Слева, сквозь покачивающиеся верхушки камыша, виднеется серебристая ажурная паутина, повисшая между речных берегов.
И вот человек в синей форме, с исцарапанным карабином на плече, облокотившийся о перила. И вот лохматый пес, привязанный цепью к длинной железной проволоке. В объектив моего прицела плеснуло бельем, висящим на веревке перед домиком, желтеющим у береговой опоры, — какие-то кукольные пододеяльники, простыни, рубашонки, парусящие на ветру…
Я перевел взгляд на мостовую опору, стоящую посредине реки. Она казалась тоньше головки камыша, но, напрягши зрение, я смог рассмотреть и гранитные глыбы, которыми была облицована эта опора, и громадные волны, толпящиеся у ее подножия… Я невольно залюбовался опорой. Несомненно, это было как раз то, что нужно.
Время шло… Все так же шелестел камыш. С криками носились над рекой чайки. Но вот вдалеке послышался гудок, и тотчас вспыхнули зеленые огоньки перед мостом на противоположном берегу.
Мир, окружавший меня (как свидетельствовали радиопередачи), погряз в обмене, дележе, сотворении кумиров, и только я один мог предпринять что-то разумное в этом бедламе!
Когда зеленая проворная гусеница достигла центра серебряной паутины, внутри меня, распугивая мух, со звоном посыпались снарядные гильзы…
Наступила звенящая тишина, затем далекая тростинка-опора вспыхнула, оказавшись сработанной из папье-маше, и, тотчас сгорев дотла, развеялась ветром. Серебряное кружево лопнуло. Зеленая гусеница на мгновенье зависла над серединой реки, цепляясь за обрывки паутины, но, увлекаемая собственной тяжестью, судорожно извиваясь, сползла в воду…

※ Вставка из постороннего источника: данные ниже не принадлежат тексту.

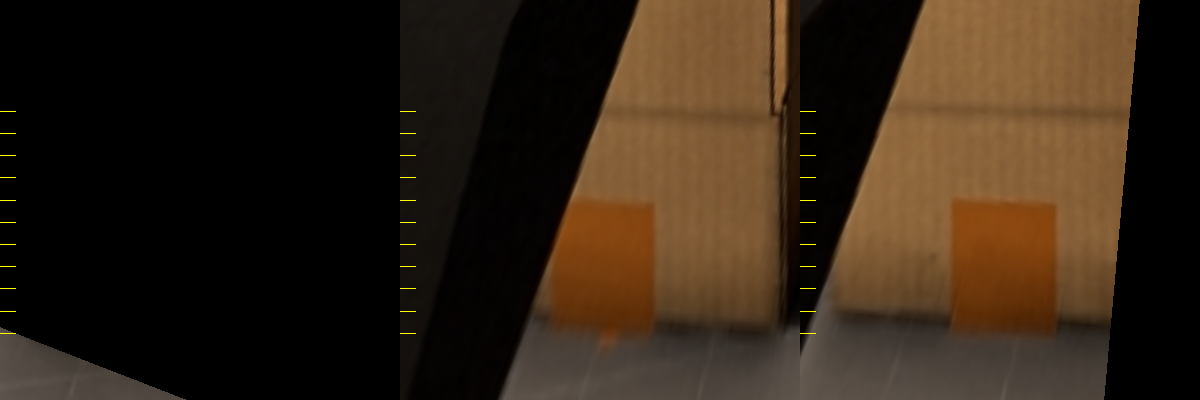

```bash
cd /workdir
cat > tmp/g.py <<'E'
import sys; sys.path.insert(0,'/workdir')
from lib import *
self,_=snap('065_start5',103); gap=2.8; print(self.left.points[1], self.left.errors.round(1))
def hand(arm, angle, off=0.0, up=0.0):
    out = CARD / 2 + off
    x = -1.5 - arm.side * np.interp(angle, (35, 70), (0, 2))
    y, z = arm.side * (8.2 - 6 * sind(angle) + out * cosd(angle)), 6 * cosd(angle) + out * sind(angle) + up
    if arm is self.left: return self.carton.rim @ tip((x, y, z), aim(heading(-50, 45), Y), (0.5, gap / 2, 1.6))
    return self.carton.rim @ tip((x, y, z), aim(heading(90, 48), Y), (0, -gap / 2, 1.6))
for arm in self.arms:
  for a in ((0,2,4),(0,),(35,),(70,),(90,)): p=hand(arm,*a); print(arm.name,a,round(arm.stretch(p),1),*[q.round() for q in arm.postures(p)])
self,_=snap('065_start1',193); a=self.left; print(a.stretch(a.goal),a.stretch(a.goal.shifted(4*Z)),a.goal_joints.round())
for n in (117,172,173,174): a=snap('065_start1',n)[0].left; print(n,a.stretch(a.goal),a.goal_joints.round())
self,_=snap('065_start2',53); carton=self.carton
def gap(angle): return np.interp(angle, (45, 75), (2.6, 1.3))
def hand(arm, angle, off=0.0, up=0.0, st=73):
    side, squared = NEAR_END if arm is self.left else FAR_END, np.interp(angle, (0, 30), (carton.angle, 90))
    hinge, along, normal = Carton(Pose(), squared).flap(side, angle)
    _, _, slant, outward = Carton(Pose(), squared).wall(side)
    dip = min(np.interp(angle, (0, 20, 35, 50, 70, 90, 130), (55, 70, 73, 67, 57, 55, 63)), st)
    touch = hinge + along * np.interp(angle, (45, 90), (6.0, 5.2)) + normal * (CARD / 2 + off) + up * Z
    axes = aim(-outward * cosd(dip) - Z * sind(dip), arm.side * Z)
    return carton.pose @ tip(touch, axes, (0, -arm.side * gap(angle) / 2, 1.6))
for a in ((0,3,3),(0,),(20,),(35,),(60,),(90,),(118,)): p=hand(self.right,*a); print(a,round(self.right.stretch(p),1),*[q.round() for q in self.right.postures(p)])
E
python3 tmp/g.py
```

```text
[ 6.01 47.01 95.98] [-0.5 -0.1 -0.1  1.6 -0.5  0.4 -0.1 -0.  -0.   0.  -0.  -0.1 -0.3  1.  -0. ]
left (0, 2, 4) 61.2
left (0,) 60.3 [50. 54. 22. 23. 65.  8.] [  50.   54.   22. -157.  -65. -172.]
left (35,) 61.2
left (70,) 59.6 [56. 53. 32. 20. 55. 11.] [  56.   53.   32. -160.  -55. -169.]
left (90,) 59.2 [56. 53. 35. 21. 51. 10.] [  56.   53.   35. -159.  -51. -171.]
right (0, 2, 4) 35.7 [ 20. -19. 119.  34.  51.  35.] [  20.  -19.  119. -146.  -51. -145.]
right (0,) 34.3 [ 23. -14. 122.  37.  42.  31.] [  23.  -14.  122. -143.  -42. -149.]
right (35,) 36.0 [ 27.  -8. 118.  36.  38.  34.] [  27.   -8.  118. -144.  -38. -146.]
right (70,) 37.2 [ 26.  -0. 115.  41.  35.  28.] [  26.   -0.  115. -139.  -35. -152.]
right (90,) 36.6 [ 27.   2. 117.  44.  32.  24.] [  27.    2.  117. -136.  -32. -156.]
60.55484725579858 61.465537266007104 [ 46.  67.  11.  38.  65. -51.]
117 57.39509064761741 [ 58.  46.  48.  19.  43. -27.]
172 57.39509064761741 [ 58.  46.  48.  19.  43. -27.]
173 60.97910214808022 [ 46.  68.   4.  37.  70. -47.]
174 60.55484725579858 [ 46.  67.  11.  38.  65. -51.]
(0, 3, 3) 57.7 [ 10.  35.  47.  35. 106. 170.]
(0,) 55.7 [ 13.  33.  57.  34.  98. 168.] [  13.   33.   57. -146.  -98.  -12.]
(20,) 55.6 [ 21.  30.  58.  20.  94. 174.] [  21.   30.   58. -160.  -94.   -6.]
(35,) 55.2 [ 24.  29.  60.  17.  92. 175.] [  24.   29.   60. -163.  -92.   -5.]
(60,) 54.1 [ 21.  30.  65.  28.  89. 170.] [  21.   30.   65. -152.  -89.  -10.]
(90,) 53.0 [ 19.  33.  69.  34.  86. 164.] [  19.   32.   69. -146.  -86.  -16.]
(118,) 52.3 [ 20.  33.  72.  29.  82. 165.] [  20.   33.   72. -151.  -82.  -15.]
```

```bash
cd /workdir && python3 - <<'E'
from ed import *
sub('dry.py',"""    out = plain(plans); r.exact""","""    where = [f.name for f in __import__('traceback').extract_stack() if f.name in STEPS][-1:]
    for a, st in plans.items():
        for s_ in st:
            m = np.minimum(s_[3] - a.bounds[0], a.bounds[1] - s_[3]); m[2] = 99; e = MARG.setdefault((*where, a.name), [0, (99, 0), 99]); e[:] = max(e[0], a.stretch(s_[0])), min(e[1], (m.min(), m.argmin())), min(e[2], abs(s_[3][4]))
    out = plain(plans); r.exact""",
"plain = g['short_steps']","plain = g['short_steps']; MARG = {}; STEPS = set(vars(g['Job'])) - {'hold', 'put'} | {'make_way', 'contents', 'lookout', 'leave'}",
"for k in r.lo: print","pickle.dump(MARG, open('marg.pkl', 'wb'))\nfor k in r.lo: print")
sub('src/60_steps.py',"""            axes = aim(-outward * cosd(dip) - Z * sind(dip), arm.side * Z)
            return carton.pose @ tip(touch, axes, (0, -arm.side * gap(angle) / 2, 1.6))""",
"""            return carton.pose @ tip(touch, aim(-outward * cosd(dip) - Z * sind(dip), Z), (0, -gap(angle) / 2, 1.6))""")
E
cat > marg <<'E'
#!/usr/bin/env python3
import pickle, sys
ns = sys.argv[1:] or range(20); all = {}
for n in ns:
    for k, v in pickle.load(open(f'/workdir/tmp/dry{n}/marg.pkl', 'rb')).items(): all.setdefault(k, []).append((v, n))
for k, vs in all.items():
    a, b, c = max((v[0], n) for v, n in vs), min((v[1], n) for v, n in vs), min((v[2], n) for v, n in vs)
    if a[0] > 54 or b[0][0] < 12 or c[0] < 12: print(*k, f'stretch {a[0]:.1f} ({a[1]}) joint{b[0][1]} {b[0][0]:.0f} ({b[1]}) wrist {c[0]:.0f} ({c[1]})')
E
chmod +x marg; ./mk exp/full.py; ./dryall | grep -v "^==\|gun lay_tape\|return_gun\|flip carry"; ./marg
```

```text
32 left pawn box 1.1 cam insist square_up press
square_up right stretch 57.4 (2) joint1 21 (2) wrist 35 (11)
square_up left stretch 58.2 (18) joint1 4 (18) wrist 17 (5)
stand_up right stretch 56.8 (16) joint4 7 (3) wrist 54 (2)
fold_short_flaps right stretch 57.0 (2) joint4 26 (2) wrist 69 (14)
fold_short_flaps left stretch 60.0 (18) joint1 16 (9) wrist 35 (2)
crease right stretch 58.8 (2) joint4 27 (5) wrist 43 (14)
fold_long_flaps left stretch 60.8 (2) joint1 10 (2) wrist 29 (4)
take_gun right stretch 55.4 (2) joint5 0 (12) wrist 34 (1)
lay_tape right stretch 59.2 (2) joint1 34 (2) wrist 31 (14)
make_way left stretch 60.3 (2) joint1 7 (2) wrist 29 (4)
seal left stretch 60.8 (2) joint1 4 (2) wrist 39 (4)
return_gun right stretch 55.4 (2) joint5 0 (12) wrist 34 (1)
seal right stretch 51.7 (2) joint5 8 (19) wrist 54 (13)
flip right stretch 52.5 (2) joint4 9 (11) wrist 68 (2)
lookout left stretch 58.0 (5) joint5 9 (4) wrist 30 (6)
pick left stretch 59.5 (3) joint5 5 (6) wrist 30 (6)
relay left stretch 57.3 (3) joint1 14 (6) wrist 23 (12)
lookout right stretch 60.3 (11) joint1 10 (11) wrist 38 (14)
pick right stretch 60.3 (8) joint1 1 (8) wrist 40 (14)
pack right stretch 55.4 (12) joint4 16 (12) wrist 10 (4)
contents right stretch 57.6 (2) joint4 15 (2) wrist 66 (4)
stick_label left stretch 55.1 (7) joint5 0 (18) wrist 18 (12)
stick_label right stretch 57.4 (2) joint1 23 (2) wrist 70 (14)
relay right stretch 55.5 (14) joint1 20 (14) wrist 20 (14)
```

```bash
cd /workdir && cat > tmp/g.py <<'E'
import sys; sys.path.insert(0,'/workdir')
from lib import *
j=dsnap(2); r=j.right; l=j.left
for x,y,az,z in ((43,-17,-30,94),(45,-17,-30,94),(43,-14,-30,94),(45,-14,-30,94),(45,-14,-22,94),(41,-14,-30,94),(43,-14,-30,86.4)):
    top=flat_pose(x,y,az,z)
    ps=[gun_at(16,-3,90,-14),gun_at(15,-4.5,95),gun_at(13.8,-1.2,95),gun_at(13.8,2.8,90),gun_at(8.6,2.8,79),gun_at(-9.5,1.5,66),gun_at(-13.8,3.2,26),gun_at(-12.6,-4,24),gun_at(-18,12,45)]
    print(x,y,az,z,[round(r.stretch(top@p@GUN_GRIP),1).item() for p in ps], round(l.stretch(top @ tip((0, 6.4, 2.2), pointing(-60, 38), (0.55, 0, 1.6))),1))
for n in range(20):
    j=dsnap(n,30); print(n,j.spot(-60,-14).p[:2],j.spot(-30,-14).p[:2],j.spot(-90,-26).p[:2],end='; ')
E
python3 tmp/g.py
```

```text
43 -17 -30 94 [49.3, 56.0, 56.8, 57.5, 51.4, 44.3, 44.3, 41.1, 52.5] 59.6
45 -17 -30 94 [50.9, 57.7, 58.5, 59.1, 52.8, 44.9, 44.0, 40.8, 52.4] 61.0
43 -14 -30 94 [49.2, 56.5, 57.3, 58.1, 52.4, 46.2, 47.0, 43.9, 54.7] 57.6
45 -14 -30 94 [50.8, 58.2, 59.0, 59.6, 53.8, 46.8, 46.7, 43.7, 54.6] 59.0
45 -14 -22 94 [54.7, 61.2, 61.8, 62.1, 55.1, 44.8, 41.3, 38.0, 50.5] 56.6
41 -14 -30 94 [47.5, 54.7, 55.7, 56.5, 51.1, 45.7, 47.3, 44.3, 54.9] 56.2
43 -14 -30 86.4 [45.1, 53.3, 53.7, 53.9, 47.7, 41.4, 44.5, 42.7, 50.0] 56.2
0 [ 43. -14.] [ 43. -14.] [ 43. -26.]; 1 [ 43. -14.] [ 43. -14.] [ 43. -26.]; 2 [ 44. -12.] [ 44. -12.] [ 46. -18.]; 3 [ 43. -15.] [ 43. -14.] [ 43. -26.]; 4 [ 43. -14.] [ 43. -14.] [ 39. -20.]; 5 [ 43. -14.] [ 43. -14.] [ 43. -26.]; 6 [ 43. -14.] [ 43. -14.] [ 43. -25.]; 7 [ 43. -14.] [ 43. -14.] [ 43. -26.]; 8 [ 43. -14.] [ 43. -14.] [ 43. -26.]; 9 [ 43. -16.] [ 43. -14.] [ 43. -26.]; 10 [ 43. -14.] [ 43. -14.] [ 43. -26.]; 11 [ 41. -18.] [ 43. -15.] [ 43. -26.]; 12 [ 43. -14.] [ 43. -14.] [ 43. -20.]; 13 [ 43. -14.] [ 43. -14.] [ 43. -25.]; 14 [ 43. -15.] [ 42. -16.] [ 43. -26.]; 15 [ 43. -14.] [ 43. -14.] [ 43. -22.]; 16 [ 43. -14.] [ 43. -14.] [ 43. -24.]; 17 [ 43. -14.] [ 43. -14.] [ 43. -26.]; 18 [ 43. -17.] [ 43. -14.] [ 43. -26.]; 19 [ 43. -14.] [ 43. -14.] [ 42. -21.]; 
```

Тот, кто решил отправить меня на Завод, явно поторопился. О, как он будет водить вокруг меня хоровод, когда поймет, что я еще на кое-что способен!
24
Лучи света, проникая через трещину на моей груди, весело перебегали от Товарища Майора, который, зацепившись ремнем за спинку сиденья, висел в сумраке башни вниз головой, к его рукам, покачивающимся над постукивающими друг о друга, рассыпанными по моему днищу гильзами. Скользили над крепко обнявшимися заряжающим и радистом и возвращались к Виктору, дремлющему на водительском месте…
Я катился между исполинских сосен, просторно стоящих на желтых песчаных холмах, усыпанных шишками, опавшей хвоей. В голубом небе надо мной висели пышные розоватые облака. Даже солнце, просвечивающее сквозь сосновые вершины, словно радовалось, что у меня все в порядке…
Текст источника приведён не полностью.